Les murs réapparaissent tout au long d'un spectacle au moment où un acteur les récupère pour lui-même et pour l'action. Créer, donc, les conditions qui permettent aux murs d'apparaître et de disparaître à volonté.

 

5

Il s'agit toujours de rendre l'intimité entre le public et les acteurs plus grande.

 

6

Le public lui-même peut créer l'environnement du théâtre.

En fait, on peut créer une identification totale, par la manière d'organiser le public, de sorte que le spectateur quitte sa place pour se joindre à l'acteur.

L'être humain n'est pas seul, il est réuni. Au théâtre se crée la forme de la communauté : le théâtre n'est pas fait pour voir des spectacles, mais pour se réunir avec les gens.

 

7

Isoler les personnages en effaçant les murs de la scène est un moyen de montrer que n'ont rien.

 

8

L'avantage de l'espace derrière le rideau est qu'il n'a pas de distance : il peut susciter l'imagination de chacun.

 

9

La différence entre le théâtre et les autres arts est que, donnée une image, elle suscite autant d'imaginations que de personnes. Le problème de l'image photographique est que nous la décryptons rapidement et alors nous en avons besoin d'une autre image.

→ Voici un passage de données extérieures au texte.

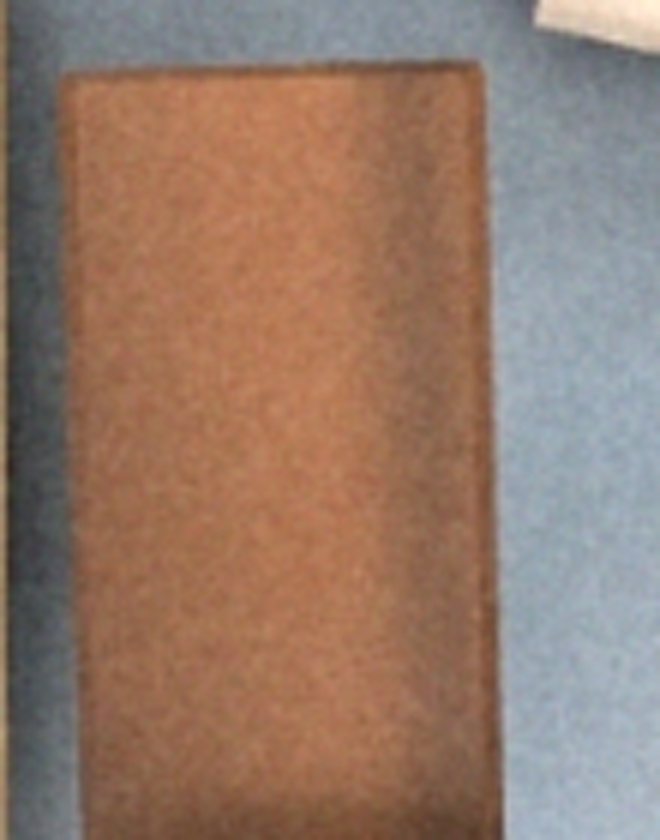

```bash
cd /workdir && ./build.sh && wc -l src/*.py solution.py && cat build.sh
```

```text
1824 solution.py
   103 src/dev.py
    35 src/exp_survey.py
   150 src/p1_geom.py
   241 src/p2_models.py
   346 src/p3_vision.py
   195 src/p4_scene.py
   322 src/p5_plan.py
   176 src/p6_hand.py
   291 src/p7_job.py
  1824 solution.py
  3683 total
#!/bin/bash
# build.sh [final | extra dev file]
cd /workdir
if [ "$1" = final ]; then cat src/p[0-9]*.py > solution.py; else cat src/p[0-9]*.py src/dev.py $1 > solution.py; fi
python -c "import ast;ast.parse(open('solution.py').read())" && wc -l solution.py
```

En revanche, les images produites par notre imagination sont liées à notre souffrance et à tout ce que nous avons vécu, de sorte que nous pouvons les voir et les ressentir plusieurs fois.

 

10

Sur une scène, nous n'avons pas besoin d'aller chercher les images que nous pouvons trouver ailleurs, mais le théâtre est la vie émise par un acteur.

 

11

Dans Hamlet, il y a l'idée d'un centre. Une porte s'ouvre : la vengeance ; une autre porte s'ouvre : la mère ; une autre porte s'ouvre encore : la fiancée. Hamlet est un personnage qui doit devenir aveugle pour voir à l'intérieur de lui-même.

Dans des contextes agressifs (par la dimension, par exemple, ou par la qualité de la couleur, du matériau), il ne s'agit pas de cacher ou de couvrir, mais d'introduire une limite qui rassemble le public et les acteurs. Rechercher l'échelle humaine sans renoncer à la force de l'espace.

 

12

Dans les tragédies grecques, il y a toujours l'idée de mouvement, de partir d'un endroit et d'arriver à un autre.

 

13

Les êtres humains font partie du passé. Nous ne faisons partie du futur qu'à travers les artistes. L'architecture finie n'a pas de place dans le futur. Au Moyen Âge, la construction ne se terminait jamais. Si un bâtiment devait être reconstruit, cela se faisait différemment.